Closing our scheduled religion coverage for the week, we note, re Reason to Hope:
We regret to advise that the 2018 Global Atheist Convention, Reason to Hope , has been cancelled.
If you are a ticket holder, you are entitled to a refund (including fees) and we will be in touch with you directly. More.
Apparently, Ayaan Hirsi Ali pulled out. Richard Dawkins and Salman Rushdie were expected, as were other atheist luminaries.
The cited reason was poor ticket sales.
Poor ticket sales don’t just happen. Is it possible that the public is losing interest in “bad boy” atheism, whether it is represented by profane Darwinian bloggers or high class hatemongers (religion as a “virus of the mind,” etc.)?
Apart from professional obligations, who cares to argue with these people? The natural instinct of a sensible person is, to paraphrase Oscar Wilde, suddenly recollect a subsequent engagement and, as inconspicuously as possible, find another table…
For instance, I know many Christian clergy who were point blank outraged by the “fatwa” against Salman Rushdie, representing as it does, an unhappy conjunction of mosque and state. But then we learn,
Rushdie once called religion a “poison in the blood”. He argued that respect for religion is not deserved:
“What is there to respect in any of this, or in any of the crimes now being committed almost daily around the world in religion’s dreaded name? How well, with what fatal results, religion erects totems, and how willing we are to kill for them.” More.

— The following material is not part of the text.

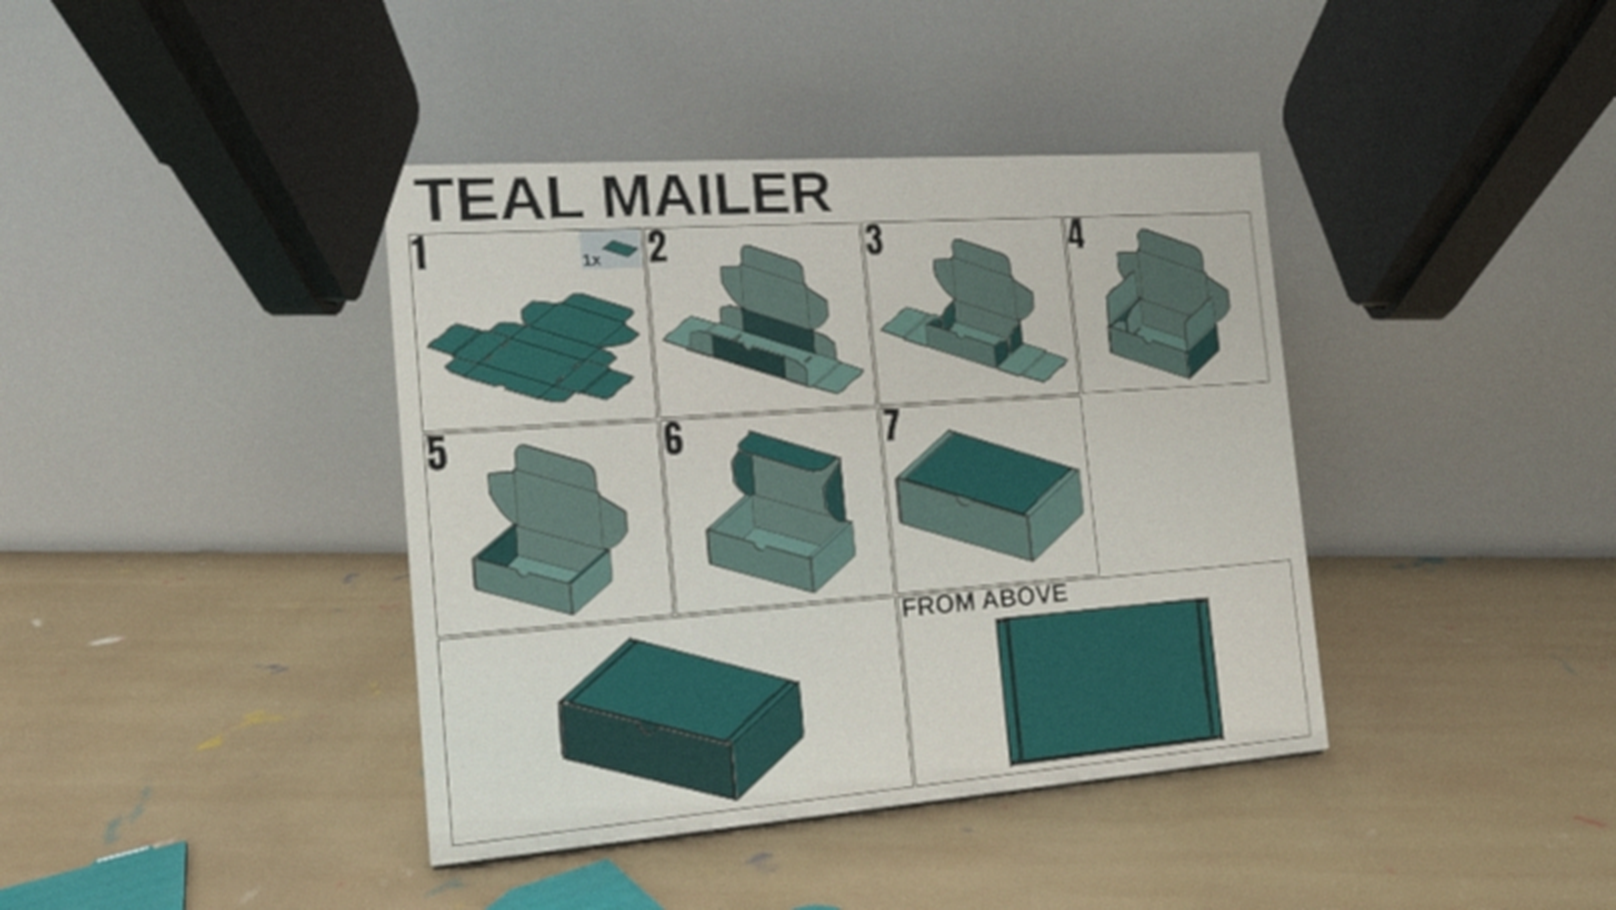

It would be useless to dwell on the fact that Stalin, Mao, and Pol Pot killed hundreds of millions of people on behalf of atheism. We are unlikely to see an honest analysis of atheism-driven mass slaughters among the Reason for Hope crowd. And Australia would be a long way for most people to travel without much hope of insight.
It will be interesting to see if there is a 2019 conference and, if so, what is planned.